SEATTLE - Migrants being held at U.S. Immigration and Customs Enforcement's (ICE) facilities say they continue to experience inhumane conditions and abuse by staff as they await a resolution to their asylum requests.
In 2020, the Office for Civil Rights and Civil Liberties (CRCL) opened complaints alleging abuses of the civil rights and civil liberties of individuals in the custody of ICE at the Otero County Processing Center in New Mexico.
As reported by The Latin Times in June, five migrants detained at New Mexico's Torrance County Detention Facility shared a letter on social media denouncing the treatment received at the facility, complaining about the shortage of medicine, water and personal hygiene products. The letter added that people detained at Torrance were victims of racism, malnourishment and even reported physical and phycological abuse.
"This is not a detention center for immigrants, this is a prison where they leave you up to six hours in your cell and where you get no more than one hour of recreation," said Fernando Crespo in a phone interview with Noticias Telemundo back in July.
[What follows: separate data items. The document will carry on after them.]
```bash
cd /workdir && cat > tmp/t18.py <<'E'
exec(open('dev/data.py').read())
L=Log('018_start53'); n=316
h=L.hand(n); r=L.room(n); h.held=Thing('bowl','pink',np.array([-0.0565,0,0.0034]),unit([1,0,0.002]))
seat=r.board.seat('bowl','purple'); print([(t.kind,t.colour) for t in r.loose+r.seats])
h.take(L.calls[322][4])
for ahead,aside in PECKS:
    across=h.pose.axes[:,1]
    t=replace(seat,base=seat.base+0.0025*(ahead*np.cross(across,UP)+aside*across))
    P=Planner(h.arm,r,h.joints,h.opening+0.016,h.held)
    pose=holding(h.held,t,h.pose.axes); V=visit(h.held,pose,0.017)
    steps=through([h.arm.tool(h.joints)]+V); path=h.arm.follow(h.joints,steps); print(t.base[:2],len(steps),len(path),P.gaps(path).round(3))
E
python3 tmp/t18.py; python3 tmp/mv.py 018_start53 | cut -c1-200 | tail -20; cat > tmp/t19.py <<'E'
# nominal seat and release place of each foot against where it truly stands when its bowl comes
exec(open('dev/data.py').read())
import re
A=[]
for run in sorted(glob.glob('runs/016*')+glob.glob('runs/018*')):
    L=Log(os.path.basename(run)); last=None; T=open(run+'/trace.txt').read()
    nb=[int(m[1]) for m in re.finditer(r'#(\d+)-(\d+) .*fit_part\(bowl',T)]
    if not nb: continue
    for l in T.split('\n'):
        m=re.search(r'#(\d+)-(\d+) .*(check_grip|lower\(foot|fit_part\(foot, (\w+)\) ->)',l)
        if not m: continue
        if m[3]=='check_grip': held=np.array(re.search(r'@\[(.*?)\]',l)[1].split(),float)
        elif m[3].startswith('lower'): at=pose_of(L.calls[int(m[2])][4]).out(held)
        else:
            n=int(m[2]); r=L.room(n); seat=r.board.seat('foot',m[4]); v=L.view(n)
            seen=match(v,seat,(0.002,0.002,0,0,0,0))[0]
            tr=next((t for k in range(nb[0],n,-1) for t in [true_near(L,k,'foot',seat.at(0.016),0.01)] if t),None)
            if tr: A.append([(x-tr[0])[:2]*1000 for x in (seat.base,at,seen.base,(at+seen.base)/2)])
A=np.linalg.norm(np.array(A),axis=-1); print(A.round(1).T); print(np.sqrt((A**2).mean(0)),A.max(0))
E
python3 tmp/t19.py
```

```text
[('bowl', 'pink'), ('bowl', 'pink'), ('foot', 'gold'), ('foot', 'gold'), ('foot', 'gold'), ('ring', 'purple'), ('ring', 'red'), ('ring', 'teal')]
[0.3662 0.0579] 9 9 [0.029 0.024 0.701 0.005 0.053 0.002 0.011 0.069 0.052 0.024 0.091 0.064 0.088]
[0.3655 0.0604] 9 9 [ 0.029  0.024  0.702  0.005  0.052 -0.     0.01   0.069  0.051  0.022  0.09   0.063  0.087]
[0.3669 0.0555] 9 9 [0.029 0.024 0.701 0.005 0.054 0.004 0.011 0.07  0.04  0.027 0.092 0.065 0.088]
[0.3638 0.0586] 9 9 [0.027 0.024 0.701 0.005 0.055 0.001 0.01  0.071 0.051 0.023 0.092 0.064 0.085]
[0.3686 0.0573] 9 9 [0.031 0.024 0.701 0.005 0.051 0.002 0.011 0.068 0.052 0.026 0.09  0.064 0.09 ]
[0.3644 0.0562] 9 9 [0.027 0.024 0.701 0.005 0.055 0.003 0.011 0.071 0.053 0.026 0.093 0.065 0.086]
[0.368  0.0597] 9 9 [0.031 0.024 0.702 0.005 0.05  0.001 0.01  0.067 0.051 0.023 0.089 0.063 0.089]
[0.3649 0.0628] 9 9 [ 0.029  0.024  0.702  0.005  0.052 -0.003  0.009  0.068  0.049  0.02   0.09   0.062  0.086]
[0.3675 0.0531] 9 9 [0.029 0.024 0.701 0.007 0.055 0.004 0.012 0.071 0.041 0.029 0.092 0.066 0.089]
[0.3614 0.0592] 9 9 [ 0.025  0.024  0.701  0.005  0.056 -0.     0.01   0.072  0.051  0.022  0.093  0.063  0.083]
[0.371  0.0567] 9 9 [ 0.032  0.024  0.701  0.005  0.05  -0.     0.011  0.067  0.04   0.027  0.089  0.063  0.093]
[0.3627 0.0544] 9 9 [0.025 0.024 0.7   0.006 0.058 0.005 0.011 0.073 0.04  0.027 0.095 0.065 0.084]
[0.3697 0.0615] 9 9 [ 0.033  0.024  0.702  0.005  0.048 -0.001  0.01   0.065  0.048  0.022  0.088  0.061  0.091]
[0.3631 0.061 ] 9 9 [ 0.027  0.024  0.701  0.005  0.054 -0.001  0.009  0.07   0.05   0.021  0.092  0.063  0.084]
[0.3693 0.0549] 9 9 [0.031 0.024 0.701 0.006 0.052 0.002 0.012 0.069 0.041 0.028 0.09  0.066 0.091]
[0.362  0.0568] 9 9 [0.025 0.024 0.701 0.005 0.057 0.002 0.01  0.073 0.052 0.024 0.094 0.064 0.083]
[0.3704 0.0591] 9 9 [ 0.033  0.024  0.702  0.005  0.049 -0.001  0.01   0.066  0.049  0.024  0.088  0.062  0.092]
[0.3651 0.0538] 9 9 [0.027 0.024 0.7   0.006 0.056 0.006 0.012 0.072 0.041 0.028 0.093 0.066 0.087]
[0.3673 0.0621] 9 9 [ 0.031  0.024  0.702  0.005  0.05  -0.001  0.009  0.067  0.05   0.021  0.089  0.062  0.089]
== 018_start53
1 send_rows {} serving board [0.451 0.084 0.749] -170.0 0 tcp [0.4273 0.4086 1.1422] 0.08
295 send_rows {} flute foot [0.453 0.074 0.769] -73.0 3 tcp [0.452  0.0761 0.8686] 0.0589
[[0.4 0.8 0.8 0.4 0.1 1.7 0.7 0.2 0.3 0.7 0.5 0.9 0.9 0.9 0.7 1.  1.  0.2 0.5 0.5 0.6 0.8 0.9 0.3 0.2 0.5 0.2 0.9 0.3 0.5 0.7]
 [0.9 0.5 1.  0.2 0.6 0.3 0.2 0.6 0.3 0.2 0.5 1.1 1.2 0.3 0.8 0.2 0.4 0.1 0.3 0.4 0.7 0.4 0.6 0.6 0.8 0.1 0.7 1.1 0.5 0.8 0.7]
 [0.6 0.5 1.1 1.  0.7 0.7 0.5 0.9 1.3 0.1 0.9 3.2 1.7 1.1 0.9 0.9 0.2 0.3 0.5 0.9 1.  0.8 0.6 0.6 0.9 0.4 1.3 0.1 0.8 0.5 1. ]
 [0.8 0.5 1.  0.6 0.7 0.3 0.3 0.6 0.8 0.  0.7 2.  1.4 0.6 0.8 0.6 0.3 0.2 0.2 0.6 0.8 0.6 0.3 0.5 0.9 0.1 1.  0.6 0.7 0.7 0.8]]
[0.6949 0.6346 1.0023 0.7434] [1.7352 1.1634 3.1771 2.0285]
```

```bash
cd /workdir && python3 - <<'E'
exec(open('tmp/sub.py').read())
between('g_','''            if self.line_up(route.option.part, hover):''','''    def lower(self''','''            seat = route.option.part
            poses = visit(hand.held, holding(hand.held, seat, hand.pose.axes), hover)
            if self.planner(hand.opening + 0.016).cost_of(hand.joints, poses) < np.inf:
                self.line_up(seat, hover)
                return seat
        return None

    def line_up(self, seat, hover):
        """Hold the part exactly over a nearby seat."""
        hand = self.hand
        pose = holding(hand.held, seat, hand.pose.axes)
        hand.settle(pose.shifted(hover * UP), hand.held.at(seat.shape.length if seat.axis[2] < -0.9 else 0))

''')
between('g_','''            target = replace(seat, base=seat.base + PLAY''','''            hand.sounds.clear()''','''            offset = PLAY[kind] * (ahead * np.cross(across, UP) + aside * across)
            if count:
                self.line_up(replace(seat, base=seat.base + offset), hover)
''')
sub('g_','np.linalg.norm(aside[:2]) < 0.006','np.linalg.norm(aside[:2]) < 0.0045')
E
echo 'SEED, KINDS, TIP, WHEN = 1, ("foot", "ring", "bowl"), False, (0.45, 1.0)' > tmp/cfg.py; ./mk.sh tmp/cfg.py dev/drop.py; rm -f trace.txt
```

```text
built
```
As immigration continues to be a heavily important topic for voters ahead of the 2024 presidential elections, experts and civil rights advocates argue that the current situation inside ICE detention centers could dramatically change depending on who is elected president.
"If Donald Trump is elected for another term, he certainly would not have a problem by expanding detention centers," said Kevin Appleby, senior fellow for policy and communications at the Center for Migration Studies of New York. "Without a doubt, Trump will want to expand detention centers as well as keep using county jails and even federal facilities to keep on detaining migrants," added Appleby.
By the end of Trump's term as president, the average daily capacity at ICE detention centers jumped from 34,000 during the Barack Obama administration to almost 50,000, according to a report by the American Civil Liberties Union (ACLU). The report also mentions that during Trump's term, ICE expanded its detention centers by 50% by agreeing to opening more than 40 new facilities across the country.
In April, during an an interview with Time magazine, Trump was asked whether he would build new detention camps as part of his campaign pledge to carry out the biggest deportation of migrants in the history of the U.S., "I would not rule out anything," Trump said. He added that "there wouldn't be that much of a need for them", he said, as the plan is to deport migrants in the U.S. illegally back to their home countries as quickly as possible.
During the interview, he said he would use National Guard troops to assist in his planned deportation efforts and, in case they were not able to, he would use the military.
When asked about the 1878 Posse Comitatus Act, a post- Civil War law that prohibits the deployment of the military against civilians, he said "these aren't civilians. These are people that aren't legally in our country. This is an invasion of our country," he added.
On the other hand, Kamala Harris, the virtual presidential nominee for the Democratic Party, said on July 30 that she would support a bipartisan coalition that would seek to increase the financing of detention centers, as well as increasing the number of Border Patrol agents, asylum officials and immigration judges.
"I think that, in case Harris is elected, a lot of the people in charge of the detention centers will remain in their jobs," said Appleby. "Unless there is increased pressure to develop new alternatives, the most likely scenario is that the trend will continue by giving ICE more funding," he said.
Earlier this year, Congress released its Fiscal Year 2024 funding bill for the Department of Homeland Security, increasing the budget for ICE detention from $2.9 billion to $3.4 billion in response to the more than 3.2 million encounters of migrants during 2023. According to U.S. Border and Customs Protection, that is the highest number of encounters on record, surpassing the almost 2.8 million encounters registered in 2022.